Still, things can be turned around, she says — especially in Australia, where as far as public health goes, “we’re in a much stronger position than the US or UK”. “I think some public messaging to consolidate the gains we already have is important, so we don’t lose it in the sea of misinformation that will be coming in the near future,” MacIntyre says. “I think the politicisation of public health” — reflected in political leaders’ reluctance to mention COVID, for instance — is something we need to tackle.”
She also supports improving the accessibility of vaccines, and reforming Australia’s Technical Advisory Group on Immunisation (ATAGI) so that the evidence and deliberations behind its recommendations are published — perhaps in the style of the US Advisory Committee on Immunisation (ACIP), whose meetings, documents and rationale are all public. “I think that kind of transparency and open public decision-making would help the vaccine situation in Australia,” MacIntyre says, “and help us protect our strong starting position”.
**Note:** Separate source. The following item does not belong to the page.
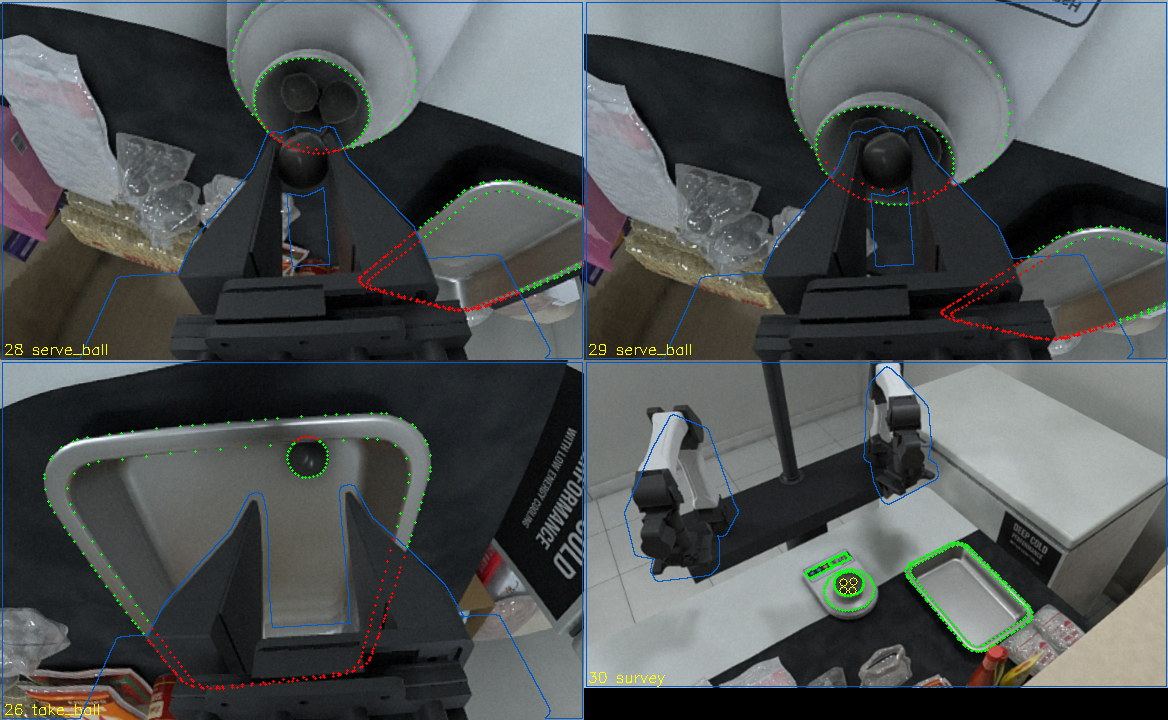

Other experts have suggested public confidence in vaccines could be bolstered by improving the governance and accessibility of vaccine injury compensation programs (many people who say they were injured by COVID shots have criticised Australia’s now-closed compensation scheme for using an overly-narrow list of eligible medical conditions, claiming the burden of proof was too high and application wait times too long). And in the US, Gregory Poland, the editor of the journal Vaccine, recently argued that the Vaccine Adverse Events Reporting System (VAERS) must be “strengthened” and that large, ongoing studies are needed to help researchers work out who is at increased risk of vaccine injuries and how to reduce that risk.
Perversely, though, it may take people dying from resurgent, vaccine-preventable diseases like measles — or the onset of a bird flu pandemic — to really shift the dial. As MacIntyre writes, “risk perception” ultimately drives human behaviour and tolerance for public health measures, vaccines included. “When people see friends, family and neighbours dying or becoming seriously ill with pandemic influenza,” she writes, “most will avail themselves of any available protective measures”.